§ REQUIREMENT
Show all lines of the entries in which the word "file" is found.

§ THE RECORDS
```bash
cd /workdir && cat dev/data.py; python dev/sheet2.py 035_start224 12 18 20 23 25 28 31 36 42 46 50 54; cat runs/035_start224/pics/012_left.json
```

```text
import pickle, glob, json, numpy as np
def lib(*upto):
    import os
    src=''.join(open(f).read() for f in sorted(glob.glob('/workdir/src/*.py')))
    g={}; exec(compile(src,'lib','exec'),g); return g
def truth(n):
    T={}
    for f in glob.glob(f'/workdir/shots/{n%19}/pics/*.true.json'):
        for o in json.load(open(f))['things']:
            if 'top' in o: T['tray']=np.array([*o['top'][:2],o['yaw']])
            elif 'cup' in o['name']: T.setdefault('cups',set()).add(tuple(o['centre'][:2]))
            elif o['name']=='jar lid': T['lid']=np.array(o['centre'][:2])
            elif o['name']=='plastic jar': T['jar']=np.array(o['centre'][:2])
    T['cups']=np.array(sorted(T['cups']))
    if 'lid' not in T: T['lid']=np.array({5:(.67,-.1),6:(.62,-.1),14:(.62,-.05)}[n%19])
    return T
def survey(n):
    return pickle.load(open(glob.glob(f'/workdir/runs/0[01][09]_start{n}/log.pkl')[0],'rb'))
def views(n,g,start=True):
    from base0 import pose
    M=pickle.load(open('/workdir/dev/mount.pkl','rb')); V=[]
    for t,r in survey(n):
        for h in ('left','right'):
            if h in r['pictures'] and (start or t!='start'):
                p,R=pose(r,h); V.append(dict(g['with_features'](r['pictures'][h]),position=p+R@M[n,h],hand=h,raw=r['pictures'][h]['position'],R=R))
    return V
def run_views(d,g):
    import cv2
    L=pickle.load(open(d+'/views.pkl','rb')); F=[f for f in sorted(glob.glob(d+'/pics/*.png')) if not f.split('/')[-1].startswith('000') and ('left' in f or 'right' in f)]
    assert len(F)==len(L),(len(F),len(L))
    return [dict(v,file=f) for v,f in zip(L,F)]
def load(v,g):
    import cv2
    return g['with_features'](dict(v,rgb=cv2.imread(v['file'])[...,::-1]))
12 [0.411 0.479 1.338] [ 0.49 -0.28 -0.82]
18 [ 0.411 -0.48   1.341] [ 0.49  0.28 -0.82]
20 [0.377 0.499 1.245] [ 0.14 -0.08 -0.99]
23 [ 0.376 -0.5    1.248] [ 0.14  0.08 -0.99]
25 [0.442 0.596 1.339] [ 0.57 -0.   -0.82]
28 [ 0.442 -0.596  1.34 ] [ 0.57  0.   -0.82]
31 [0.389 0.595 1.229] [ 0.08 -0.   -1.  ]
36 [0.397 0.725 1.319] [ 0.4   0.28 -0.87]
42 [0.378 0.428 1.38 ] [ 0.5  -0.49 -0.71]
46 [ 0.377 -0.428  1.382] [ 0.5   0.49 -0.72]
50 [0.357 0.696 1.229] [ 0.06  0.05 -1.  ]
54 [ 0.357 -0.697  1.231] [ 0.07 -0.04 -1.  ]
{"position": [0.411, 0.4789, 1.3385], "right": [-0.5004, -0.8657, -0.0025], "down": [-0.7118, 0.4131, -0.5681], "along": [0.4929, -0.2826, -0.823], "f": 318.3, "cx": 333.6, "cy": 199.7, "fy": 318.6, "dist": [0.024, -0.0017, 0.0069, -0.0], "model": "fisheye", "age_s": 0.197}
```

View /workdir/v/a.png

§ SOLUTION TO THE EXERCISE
    return [dict(v,file=f) for v,f in zip(L,F)]
    return g['with_features'](dict(v,rgb=cv2.imread(v['file'])[...,::-1]))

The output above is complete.